As the country slouches toward the midterm elections, Pennsylvania provides a microcosm of the battle between Democrats and Republicans.

In 2016, the state put Donald Trump over the top by less than 1 percent of the vote. In 2020, Joe Biden got slightly more than 1 percent of the total.

Down the line, the Keystone State mirrors almost every demographic of the nation from ethnic makeup to average income to the severity of poverty.

On the West Coast sits the Democrat stronghold of Pittsburgh. On the East Coast stands Philadelphia, another Democrat hovel. In between, where I live after 17 years in Philly, the flyover country of Pennsylvania votes almost entirely Republican down the ticket.

In the U.S. Senate race, Mehmet Oz has pulled almost even with John Fetterman. Oz takes conservative stands and has Trump’s backing, while Fetterman ranks to the left of Bernie Sanders and George Soros.
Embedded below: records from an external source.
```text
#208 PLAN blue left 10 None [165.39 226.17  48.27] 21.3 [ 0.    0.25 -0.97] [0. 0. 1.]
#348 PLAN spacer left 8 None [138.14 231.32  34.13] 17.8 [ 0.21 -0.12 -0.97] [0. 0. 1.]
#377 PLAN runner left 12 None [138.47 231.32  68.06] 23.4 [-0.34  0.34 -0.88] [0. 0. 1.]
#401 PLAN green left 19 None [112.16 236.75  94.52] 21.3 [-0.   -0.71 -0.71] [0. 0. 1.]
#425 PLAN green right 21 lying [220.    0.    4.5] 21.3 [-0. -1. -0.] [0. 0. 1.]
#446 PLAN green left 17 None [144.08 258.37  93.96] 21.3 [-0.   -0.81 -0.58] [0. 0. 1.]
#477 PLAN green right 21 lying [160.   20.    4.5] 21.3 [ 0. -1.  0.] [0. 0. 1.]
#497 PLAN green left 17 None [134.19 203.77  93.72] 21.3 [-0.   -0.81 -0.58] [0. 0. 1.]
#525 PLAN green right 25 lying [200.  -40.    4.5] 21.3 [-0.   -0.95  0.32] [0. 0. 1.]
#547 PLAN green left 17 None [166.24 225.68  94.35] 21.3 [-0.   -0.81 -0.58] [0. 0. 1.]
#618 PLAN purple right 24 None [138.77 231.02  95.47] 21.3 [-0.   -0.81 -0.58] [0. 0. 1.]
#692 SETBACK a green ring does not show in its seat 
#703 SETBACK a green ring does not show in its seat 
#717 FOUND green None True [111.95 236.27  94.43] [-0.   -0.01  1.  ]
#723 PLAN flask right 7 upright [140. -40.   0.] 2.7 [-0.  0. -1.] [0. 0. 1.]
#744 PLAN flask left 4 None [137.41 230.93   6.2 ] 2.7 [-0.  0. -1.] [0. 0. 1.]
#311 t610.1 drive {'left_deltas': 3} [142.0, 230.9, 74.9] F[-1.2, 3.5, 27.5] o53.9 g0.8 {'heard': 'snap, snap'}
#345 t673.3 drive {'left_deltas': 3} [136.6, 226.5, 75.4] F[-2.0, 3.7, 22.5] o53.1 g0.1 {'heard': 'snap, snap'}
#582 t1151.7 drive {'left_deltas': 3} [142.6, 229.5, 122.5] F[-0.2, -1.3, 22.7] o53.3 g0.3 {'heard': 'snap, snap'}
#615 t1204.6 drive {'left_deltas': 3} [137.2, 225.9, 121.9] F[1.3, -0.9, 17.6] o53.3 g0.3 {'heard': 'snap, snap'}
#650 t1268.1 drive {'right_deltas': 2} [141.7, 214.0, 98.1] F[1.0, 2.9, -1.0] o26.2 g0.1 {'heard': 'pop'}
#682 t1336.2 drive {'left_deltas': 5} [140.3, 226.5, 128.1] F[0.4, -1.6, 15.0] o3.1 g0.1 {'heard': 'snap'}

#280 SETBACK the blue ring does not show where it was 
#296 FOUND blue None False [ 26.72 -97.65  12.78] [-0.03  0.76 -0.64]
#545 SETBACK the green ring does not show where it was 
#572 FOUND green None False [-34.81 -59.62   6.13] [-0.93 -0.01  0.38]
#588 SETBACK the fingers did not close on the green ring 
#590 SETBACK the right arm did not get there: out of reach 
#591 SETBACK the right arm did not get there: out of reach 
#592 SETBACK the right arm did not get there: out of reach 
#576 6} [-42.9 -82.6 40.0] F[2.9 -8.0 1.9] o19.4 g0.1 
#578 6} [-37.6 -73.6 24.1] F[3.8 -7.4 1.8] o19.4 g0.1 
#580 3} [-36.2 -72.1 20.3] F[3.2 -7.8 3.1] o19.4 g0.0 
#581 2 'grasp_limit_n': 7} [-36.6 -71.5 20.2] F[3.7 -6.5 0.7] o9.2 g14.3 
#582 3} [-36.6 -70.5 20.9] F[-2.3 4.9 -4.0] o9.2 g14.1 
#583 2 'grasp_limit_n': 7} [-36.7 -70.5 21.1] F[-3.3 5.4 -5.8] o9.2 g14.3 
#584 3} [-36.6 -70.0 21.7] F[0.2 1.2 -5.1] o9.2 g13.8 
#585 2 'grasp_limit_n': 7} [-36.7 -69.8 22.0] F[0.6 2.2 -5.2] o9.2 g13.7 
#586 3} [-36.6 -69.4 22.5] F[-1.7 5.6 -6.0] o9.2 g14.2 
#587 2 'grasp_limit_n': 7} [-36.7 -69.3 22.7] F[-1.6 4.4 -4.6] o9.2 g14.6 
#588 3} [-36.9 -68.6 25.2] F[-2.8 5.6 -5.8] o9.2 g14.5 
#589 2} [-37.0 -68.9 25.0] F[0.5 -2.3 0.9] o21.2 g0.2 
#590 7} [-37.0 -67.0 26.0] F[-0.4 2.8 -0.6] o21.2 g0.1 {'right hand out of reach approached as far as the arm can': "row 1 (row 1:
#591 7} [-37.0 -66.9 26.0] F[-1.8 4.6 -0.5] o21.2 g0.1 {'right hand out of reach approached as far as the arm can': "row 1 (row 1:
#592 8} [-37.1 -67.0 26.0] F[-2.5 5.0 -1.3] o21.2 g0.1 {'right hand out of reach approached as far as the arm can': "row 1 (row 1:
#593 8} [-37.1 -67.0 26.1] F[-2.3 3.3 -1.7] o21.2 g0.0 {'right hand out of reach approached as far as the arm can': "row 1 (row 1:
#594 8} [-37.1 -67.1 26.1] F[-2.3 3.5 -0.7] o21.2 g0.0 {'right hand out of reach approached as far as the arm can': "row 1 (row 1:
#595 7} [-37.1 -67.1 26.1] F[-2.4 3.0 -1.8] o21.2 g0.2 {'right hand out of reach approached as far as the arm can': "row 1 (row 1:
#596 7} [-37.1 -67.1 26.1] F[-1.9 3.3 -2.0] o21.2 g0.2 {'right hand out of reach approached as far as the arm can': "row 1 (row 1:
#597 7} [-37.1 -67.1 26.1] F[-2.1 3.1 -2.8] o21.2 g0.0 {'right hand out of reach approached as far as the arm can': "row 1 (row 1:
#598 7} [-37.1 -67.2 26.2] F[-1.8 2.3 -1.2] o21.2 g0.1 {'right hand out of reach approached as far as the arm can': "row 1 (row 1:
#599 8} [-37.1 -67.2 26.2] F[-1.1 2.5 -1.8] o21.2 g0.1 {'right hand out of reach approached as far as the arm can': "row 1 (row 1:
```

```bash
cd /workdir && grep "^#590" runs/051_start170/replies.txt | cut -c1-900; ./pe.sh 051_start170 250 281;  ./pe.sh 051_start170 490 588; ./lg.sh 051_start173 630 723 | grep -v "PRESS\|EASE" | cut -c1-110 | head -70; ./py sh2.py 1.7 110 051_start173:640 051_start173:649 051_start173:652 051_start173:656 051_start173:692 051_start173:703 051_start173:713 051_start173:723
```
Oz isn’t a great campaigner, which is why he isn’t running away with the race.

But one of the main reasons Oz has been gaining ground is that Fetterman had a stroke earlier this year and hasn’t convinced many people, including the media, that he can handle the pressure of the U.S. Senate.

Gubernatorial candidate Doug Mastriano is a stout Trump supporter, but the media have portrayed him as too conservative. Unfortunately, that caricature has left him far behind.

As Common Sense put it recently: “The Democrat is covered in tattoos, favors hoodies, and just had a stroke. Will Pennsylvania send the anti-politician to the Senate?”

Josh Shapiro, an unaccomplished liberal, is likely to follow in the footsteps of our state dictator, Tom Wolf, whose COVID clampdown made him all-powerful for much of the past two-plus years.

Fortunately, the Pennsylvania Senate and House will remain solidly in Republican hands, although the all-Democrat delegations from Pittsburgh and Philly prevent the GOP from overriding vetoes by the governor. The Republicans are pushing for the ability to override executive orders, such as those during COVID, with a majority vote, but legal requirements have prevented such a move until next year.

Also, according to most polls, the U.S. House of Representatives delegation—now nine Republicans and nine Democrats—is likely to add two Republicans into the mix.

Apart from the governor’s race, Pennsylvania looks good for the GOP—perhaps a positive omen for 2024.